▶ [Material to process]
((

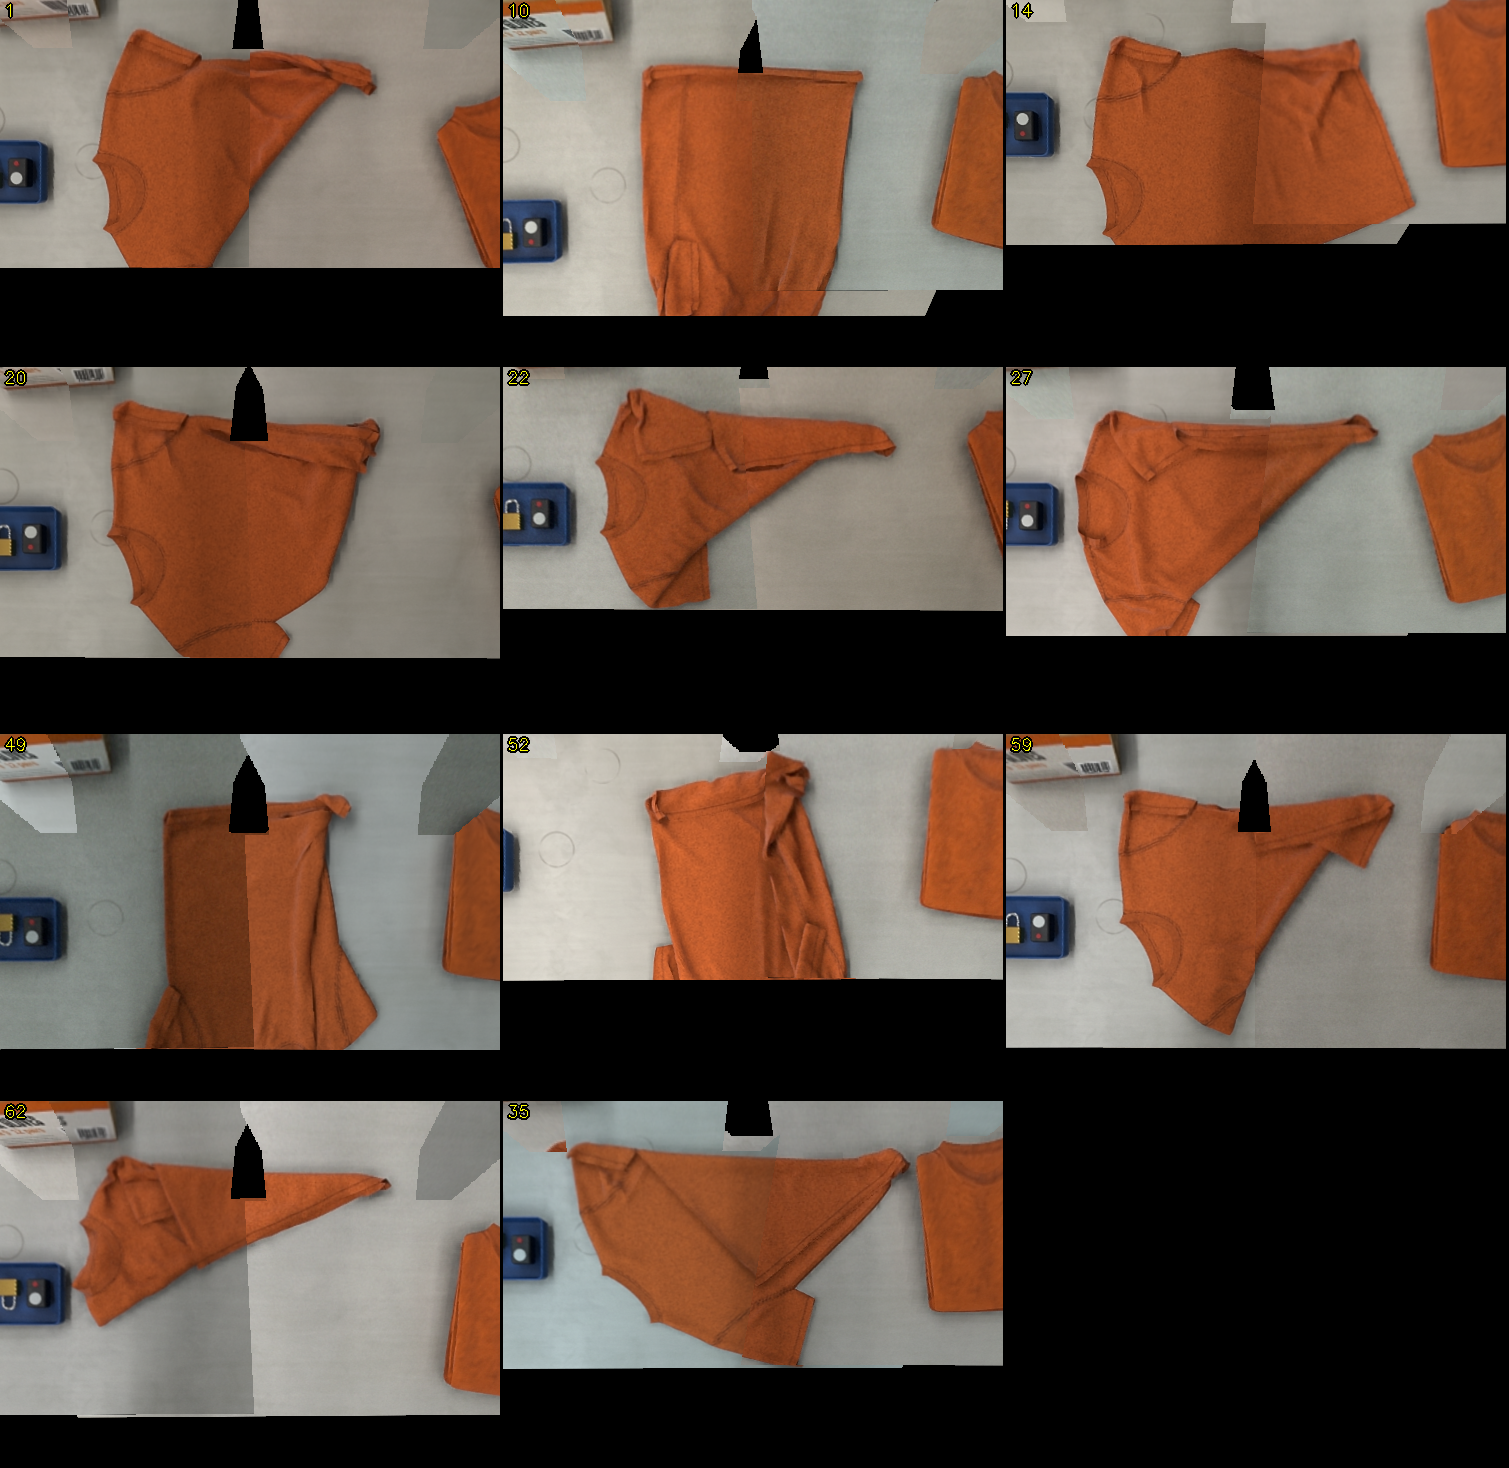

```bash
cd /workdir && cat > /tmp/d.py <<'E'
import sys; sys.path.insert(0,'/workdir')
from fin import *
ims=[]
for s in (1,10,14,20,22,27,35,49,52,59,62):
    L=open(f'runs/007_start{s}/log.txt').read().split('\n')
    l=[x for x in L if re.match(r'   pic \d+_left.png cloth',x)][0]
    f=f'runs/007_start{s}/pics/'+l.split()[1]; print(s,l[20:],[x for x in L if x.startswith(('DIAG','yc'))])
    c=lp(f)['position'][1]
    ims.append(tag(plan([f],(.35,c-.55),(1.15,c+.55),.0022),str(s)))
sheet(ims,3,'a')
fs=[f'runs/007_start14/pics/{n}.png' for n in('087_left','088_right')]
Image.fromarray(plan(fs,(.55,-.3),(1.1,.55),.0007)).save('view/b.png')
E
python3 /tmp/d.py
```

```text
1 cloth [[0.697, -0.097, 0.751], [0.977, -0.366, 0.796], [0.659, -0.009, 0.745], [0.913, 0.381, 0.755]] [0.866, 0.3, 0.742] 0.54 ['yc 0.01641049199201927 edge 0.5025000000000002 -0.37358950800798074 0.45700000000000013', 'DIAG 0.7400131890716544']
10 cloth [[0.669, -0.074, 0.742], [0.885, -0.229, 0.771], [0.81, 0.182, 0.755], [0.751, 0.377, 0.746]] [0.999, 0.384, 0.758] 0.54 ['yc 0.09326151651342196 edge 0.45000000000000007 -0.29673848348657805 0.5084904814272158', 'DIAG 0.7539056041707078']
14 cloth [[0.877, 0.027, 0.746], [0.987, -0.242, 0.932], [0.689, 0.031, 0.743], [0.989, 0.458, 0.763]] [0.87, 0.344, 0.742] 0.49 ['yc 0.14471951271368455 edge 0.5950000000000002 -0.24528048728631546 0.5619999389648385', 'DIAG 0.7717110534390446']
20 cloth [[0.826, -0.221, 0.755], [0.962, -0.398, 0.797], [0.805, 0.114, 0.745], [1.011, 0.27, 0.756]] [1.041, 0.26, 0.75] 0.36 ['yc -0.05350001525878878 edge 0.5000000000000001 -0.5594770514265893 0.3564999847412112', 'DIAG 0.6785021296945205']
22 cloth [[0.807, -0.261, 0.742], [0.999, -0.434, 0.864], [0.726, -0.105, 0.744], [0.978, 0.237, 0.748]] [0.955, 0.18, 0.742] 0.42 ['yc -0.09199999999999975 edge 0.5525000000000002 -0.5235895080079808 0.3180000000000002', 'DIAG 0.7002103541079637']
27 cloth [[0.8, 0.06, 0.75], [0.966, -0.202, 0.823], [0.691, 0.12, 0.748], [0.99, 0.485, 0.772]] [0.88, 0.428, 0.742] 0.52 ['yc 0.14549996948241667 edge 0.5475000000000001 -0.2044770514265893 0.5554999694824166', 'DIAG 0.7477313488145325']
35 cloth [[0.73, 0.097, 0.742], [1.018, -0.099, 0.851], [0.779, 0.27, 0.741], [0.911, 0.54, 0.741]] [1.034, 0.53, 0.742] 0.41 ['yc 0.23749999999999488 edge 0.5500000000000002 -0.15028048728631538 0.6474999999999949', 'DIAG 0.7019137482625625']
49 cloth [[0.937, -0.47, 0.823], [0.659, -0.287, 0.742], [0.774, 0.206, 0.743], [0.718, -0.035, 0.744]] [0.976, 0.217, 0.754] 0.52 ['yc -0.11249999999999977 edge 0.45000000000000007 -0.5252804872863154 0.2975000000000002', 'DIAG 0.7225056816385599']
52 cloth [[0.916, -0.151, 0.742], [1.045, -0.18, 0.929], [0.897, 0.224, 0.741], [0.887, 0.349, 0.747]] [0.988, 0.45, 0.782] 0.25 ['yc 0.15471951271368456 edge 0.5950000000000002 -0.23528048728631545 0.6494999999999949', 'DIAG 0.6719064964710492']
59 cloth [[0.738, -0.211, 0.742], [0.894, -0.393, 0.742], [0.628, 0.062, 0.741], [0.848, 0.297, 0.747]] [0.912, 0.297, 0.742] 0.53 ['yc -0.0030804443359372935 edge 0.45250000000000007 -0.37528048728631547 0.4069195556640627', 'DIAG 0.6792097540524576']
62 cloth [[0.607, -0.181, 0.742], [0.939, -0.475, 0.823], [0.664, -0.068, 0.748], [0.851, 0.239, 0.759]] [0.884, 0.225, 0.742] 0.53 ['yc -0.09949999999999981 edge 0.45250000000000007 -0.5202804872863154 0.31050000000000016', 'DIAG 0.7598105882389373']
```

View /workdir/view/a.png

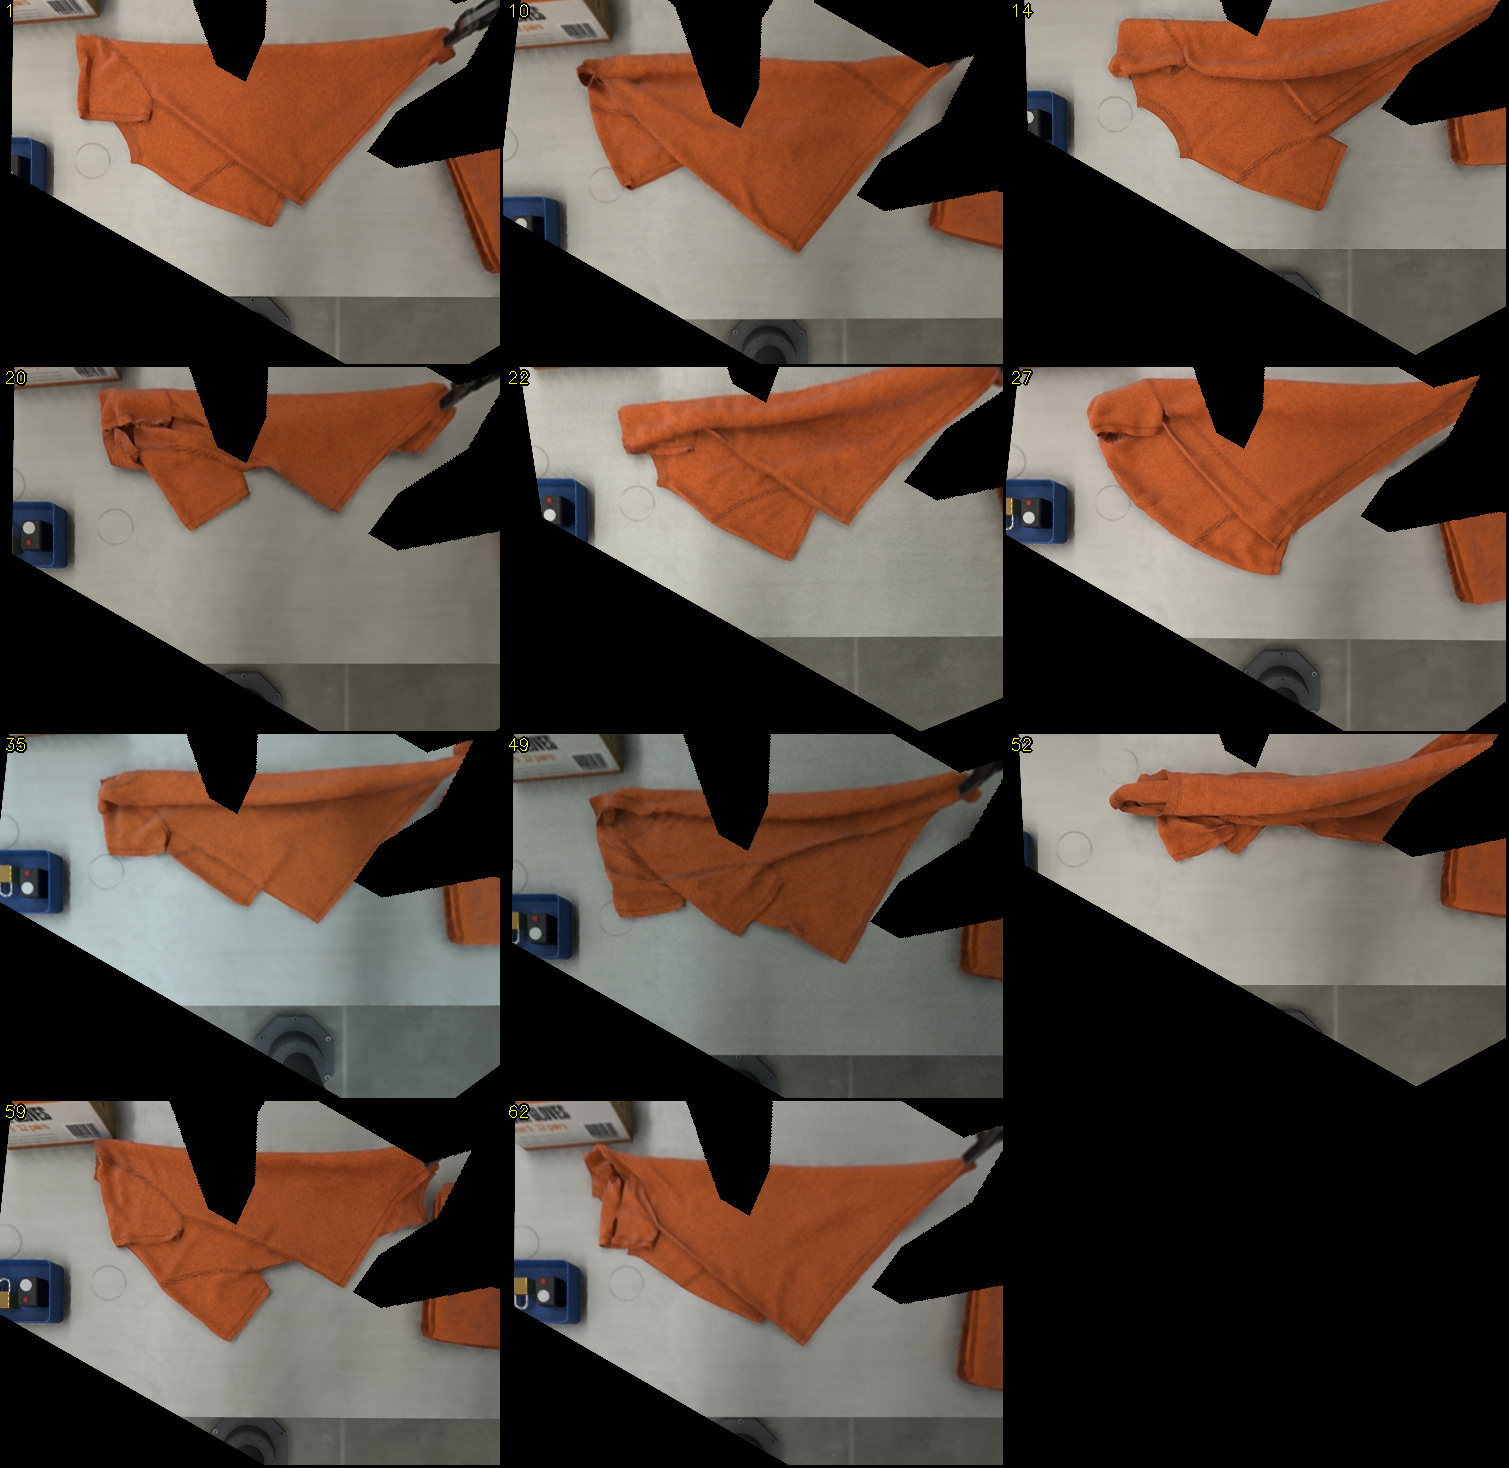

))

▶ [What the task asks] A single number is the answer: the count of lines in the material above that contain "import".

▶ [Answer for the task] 2